Mereka menelusuri sejumlah masjid di Kota Nabi. Namun langkah itu bukan sekadar untuk menikmati suasana malam. Gus Dur memiliki maksud tertentu: mencari seorang wali Allah.
Di sebuah masjid, KH. Said Aqil melihat seorang pria bersorban putih sedang mengajar para santri. Raut wajahnya tenang, tutur katanya lembut. Ia pun berbisik,
“Gus, apakah dia wali?”
Gus Dur hanya menggeleng.
“Bukan.”
Perjalanan berlanjut. Di tempat lain, tampak seorang lelaki dengan dahi menghitam karena sering bersujud. KH. Said Aqil kembali bertanya,
“Kalau yang ini?”
Gus Dur kembali menjawab singkat,
“Bukan.”
Hingga akhirnya Gus Dur berhenti. Di sudut masjid terlihat seorang pria bersorban sederhana, duduk bersimpuh di atas sajadah. Ia tidak mengajar, tidak pula dikelilingi orang, hanya larut dalam kekhusyukan. Dikutif berbagai sumber. Selasa, (30/12/2025).

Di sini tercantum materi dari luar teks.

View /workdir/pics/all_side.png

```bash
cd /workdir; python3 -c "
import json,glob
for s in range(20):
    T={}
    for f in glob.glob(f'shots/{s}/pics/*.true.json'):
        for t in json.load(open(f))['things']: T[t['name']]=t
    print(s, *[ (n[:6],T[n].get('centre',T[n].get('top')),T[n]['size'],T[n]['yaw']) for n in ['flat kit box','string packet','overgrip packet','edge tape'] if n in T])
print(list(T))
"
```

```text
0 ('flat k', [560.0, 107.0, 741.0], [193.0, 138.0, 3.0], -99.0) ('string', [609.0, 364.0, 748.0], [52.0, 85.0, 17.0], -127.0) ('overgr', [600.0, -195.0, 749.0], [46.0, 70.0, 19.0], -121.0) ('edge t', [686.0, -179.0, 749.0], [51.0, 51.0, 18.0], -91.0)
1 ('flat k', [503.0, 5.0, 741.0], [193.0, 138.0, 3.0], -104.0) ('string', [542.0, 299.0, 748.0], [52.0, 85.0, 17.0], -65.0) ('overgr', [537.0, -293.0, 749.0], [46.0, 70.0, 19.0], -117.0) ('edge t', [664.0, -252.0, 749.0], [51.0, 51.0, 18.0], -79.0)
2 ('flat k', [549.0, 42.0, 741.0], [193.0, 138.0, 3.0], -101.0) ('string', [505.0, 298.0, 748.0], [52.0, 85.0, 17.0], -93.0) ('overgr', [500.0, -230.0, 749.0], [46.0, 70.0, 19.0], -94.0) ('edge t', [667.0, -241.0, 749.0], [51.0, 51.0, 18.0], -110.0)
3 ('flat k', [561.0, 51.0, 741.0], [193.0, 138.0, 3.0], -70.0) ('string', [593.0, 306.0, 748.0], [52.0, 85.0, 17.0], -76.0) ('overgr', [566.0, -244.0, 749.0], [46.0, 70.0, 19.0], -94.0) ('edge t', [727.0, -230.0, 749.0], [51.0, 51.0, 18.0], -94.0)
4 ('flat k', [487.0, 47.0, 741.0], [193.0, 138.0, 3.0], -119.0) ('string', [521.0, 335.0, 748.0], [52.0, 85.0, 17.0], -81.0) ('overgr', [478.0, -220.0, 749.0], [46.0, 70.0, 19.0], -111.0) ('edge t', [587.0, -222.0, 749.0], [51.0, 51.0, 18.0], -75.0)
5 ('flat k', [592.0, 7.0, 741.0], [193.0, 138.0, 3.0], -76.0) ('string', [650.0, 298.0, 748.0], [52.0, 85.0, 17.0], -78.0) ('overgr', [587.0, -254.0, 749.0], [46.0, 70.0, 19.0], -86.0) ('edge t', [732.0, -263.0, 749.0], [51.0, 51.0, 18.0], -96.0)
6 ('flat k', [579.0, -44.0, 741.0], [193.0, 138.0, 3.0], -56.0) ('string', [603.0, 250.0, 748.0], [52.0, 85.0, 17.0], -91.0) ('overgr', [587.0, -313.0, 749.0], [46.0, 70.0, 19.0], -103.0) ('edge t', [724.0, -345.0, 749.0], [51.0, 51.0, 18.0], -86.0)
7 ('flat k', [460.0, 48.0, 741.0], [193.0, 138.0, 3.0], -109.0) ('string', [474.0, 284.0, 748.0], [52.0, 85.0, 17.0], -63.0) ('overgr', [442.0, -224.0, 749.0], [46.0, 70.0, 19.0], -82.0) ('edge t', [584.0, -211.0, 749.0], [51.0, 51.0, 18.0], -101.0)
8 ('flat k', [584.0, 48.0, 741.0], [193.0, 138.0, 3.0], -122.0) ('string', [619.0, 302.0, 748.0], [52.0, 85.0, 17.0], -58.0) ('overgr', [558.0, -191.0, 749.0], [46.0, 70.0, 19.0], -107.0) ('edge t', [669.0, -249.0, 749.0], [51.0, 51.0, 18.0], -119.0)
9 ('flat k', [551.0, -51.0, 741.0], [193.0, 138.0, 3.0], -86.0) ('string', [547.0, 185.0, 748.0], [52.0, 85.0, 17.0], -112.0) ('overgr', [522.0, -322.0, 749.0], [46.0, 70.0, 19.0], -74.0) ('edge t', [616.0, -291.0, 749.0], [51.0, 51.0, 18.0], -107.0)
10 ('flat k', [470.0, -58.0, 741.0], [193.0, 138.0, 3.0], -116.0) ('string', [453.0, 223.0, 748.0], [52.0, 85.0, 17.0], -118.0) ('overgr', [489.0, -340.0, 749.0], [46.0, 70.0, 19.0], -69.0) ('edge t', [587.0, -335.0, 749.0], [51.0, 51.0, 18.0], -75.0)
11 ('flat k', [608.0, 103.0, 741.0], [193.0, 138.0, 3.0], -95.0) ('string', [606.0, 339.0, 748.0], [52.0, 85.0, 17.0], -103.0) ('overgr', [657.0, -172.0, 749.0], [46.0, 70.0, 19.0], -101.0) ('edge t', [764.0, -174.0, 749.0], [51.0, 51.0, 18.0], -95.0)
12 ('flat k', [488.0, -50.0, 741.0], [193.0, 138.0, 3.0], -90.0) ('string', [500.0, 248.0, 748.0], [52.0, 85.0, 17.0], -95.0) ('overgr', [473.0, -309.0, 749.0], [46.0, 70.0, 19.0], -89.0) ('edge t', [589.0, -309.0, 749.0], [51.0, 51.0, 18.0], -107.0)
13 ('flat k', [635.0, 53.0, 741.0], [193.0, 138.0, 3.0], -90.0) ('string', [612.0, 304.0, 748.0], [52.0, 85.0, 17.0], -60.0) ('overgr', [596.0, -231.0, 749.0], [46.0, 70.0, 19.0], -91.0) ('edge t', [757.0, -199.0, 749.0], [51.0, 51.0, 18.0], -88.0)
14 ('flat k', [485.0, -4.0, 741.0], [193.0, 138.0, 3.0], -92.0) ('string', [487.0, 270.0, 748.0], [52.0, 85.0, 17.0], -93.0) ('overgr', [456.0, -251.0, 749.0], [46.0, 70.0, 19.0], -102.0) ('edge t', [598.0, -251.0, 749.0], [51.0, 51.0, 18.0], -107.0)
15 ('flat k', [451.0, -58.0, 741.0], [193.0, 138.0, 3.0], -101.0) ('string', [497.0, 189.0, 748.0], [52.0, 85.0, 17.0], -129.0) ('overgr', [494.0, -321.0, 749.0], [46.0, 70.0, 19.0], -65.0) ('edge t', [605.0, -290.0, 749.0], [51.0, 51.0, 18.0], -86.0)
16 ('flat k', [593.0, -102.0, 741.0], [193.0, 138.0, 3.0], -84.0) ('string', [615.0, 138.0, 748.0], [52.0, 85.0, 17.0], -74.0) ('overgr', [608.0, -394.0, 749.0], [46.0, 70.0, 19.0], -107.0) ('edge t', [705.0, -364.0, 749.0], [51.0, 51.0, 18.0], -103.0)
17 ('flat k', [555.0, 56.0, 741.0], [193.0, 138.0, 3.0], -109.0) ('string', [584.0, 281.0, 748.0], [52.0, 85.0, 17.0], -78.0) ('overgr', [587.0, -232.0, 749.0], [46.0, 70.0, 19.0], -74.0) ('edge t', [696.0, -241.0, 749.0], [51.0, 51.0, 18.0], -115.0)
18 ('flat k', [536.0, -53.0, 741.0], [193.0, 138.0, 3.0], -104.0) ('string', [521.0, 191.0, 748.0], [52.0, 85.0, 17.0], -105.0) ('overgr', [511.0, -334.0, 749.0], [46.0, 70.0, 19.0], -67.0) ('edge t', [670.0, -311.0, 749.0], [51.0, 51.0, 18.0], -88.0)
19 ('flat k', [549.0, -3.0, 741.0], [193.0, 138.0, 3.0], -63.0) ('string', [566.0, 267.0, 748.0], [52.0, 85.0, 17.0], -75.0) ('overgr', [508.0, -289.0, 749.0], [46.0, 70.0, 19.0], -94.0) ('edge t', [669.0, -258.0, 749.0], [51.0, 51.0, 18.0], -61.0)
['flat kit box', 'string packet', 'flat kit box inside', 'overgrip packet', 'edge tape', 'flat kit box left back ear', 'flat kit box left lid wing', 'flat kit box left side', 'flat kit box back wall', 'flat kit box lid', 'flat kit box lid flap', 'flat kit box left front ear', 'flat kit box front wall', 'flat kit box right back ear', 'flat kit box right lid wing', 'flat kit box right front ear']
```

Gus Dur menunjuknya pelan.
“Dialah wali itu.”
KH. Said Aqil terdiam. Sosok tersebut terlihat biasa saja, bahkan nyaris tak mencolok. Setelah mendekat, mereka memperkenalkan diri dan menyampaikan maksud kedatangan: memohon doa dari seorang wali Allah di tanah suci Madinah.
Orang itu mengangkat kedua tangannya dan mendoakan Gus Dur agar selalu berada dalam ridha Allah, diampuni segala dosanya, serta diberi keberkahan dan kesuksesan dalam hidup.
Usai berdoa, sang wali berdiri lalu melangkah pergi perlahan sambil membawa sajadahnya, menggumam lirih seolah enggan dikenal atau dipuji.
Malam Madinah kembali hening. Gus Dur dan KH. Said Aqil pun pulang dengan sebuah hikmah mendalam:
wali Allah kerap hadir dalam kesederhanaan, tersembunyi di balik ketulusan yang tak mencari pengakuan.